Last Saturday, Sabra and I hosted another Indian-Mexican supper club! This one was special because we had our friend Asha sing. She was incredible:
We even snuck in from the kitchen to watch:
Ash was glowing.
We served a four course meal with the help of some of our besties – Busayo, Alana and Paul:) Our menu:
We started off the meal with golgappa, an Indian street food that kind of resembles little tostadas. We filled them with black beans, potato, gaucamole and topped them with some yogurt/sour cream, mint and tamarind chutney and crunchy sev (fried chickpea flour strands). You just pop them in your mouth!
This is what the cute little guys look like. You just poke a hole in the top and fill them:
Our golgappa assembly line:
We served a saru gazpacho. Saru is a spicy tomato lentil soup from South India. We blended it, added some chopped fresh veggies and topped it off with some boondi, avocado and cotija cheese.
This is what boondi looks like. Its fried chickpea flour batter:
For the main course we served tamales. Me and Sabes were up late the night before making 50 of them – yes 50! It was great. In the next post I’ll share our recipe for them. We filled one with tamarind chutney and white cheese and the other with mustard greens curry and jack cheese. On the side we had a butter masala sauce and mint chutney.
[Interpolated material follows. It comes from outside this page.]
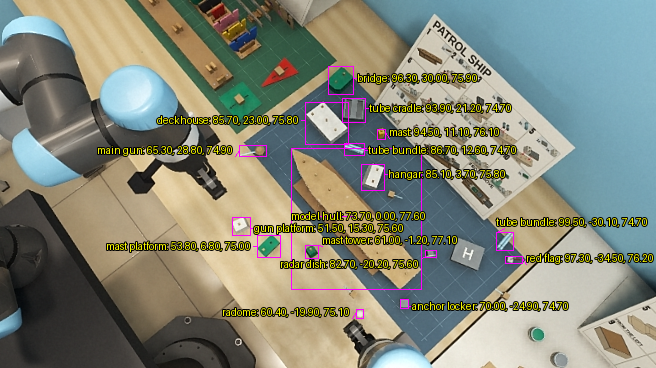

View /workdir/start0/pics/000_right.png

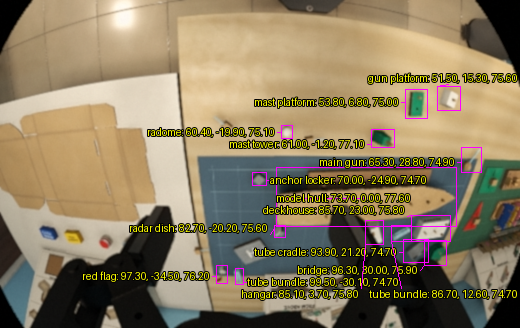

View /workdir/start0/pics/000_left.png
For dessert we served homemade yogurt, carmelized mango, honey, chocolate shavings and a sprinkling of chili and cumin powder.
Me and Sabes working on dessert:
Sabes made the chocolate and dipped chili peppers and corn husks in it.
We put the chili peppers on the tables for decoration and peeled off the chocolate from the husks for the shavings. They had these neat little imprints on them from the husk:
I think Busayo liked it.
Thanks everyone for a great night – there will be more:)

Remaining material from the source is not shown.